C’est le parc national le plus oriental du pays, et son caractère est plus doux que le drame de Gros Morne. Pas de falaises vertigineuses ici, pas de vallées glaciaires. Il y a en revanche la forêt boréale — épinette noire et sapin baumier, tourbière, étang et roche grise de lichens — qui descend vers un littoral de longues criques abritées qui s’enfoncent dans les terres comme des doigts. C’est le paysage de l’intérieur de Terre-Neuve dans sa forme la plus typique, et il récompense une attention plus lente que les décors spectaculaires.

Les criques abritées

Le parc s’étend le long de la baie de Bonavista, mais l’eau sur laquelle on passe du temps est le réseau de criques et de bras de mer que l’océan pousse profondément dans les terres. J’ai loué un kayak à la marina de Newman Sound et j’ai pagayé un matin tranquille, l’eau lisse comme du métal coulé, les épinettes réfléchies si nettement que le rivage semblait avoir un jumeau suspendu en dessous. Un pygargue à tête blanche me surveillait depuis un arbre mort. Plus tard, un phoque a fait surface assez près pour que nous nous fassions mutuellement sursauter, puis il est redescendu avec ce que j’ai choisi d’interpréter comme un air de légère désapprobation.

Un kayakiste pagayant sur une crique abritée et lisse réfléchissant la sombre forêt d'épinettes au parc national Terra Nova

La navigation en kayak y est vraiment bonne et vraiment sûre, combinaison rare à Terre-Neuve, où la côte ouverte peut devenir mortelle en un après-midi. Les criques sont assez protégées pour qu’un kayakiste moyennement compétent puisse explorer des heures durant, se faufilant dans les anses, à l’affût des orignaux qui descendent vers l’eau en lisière de forêt. Lia, qui aborde le kayak comme un duel personnel contre les lois de la physique, a chaviré une fois dans environ un mètre d’eau et a émergé furieuse et triomphante, ayant prouvé quelque chose qu’elle seule comprenait.

Forêt, tourbière et la longue lumière

À terre, les sentiers traversent un terrain boréal classique, en grande partie sur des passerelles de bois au-dessus de tourbières où le sol engloutirait sinon les bottes. Les sentiers de Malady Head et Coastal offrent des vues plongeant sur les bras de mer ; les boucles plus courtes autour des étangs sont calmes et pleines de chants d’oiseaux. J’en ai parcouru une dans la longue soirée nordique, quand la lumière se fait douce et s’étire pendant des heures, et les seuls autres êtres vivants que j’ai vus furent un lièvre d’Amérique qui s’est figé pour me considérer, et les plongeons, dont les appels à travers l’eau immobile sont le son que j’associerai toujours à cette partie du monde.

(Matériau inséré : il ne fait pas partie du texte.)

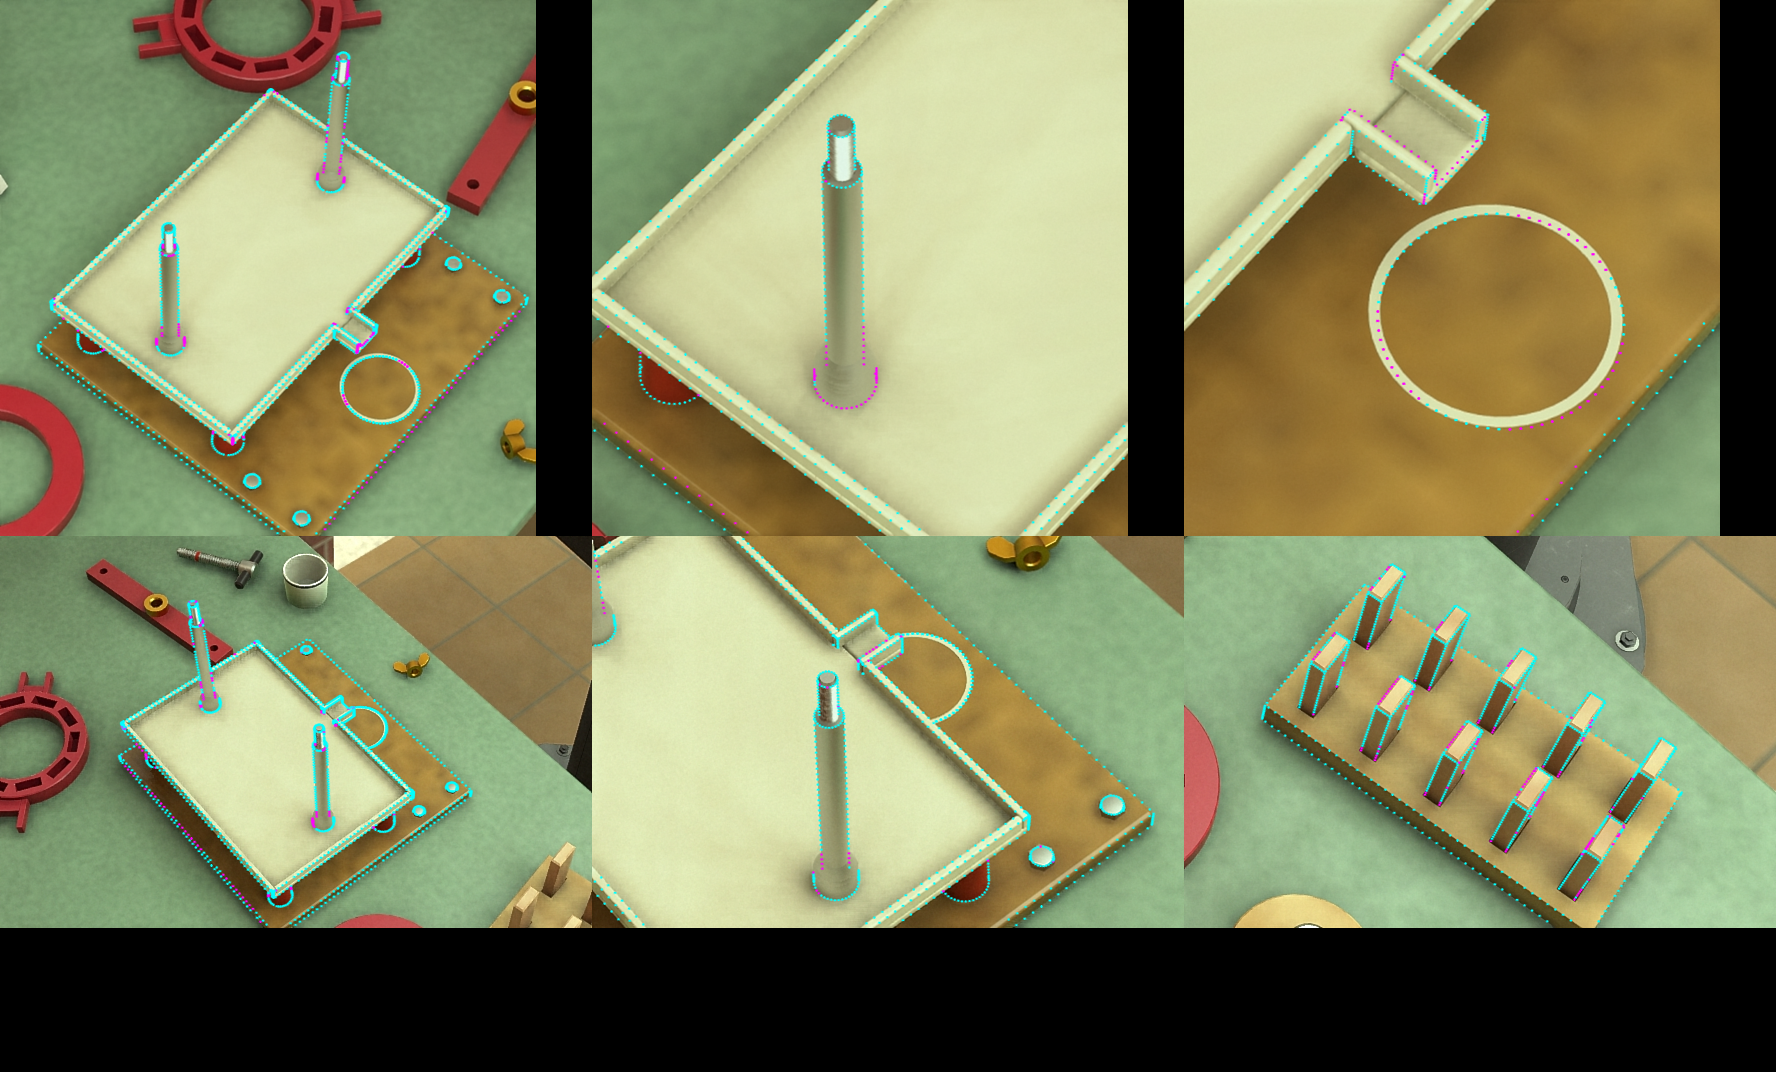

Un sentier sur passerelle serpentant à travers une tourbière boréale et des épinettes rabougries sous la longue et douce lumière du soir à Terra Nova

Le parc propose un programme du soir à l’amphithéâtre du camping, et un soir j’y suis allé, surtout par curiosité, et j’ai écouté une jeune interprète parler de la forêt boréale avec ce genre d’enthousiasme sans réserve qui vous fait reconsidérer si vous avez prêté assez attention aux tourbières. À la fin, j’avais véritablement révisé mon opinion sur les tourbières. Voilà l’effet de Terra Nova si on le laisse faire : il ne s’annonce pas, mais il s’insinue sous la peau de la manière la plus discrète qui soit.

Quand y aller

L’été, de la fin juin au début septembre environ, est la saison — les sentiers sont ouverts, les locations de kayak fonctionnent, et les longues soirées sont à leur meilleur. Juillet et août sont les plus chauds mais amènent les mouches noires et les moustiques qui sont le prix de la forêt boréale, alors venez équipé de répulsif et peut-être d’une moustiquaire de tête. L’automne apporte la couleur et la solitude à mesure que les foules disparaissent. Le parc ferme plus ou moins pour l’hiver, même si le paysage sous la neige est magnifique si vous êtes équipé pour cela.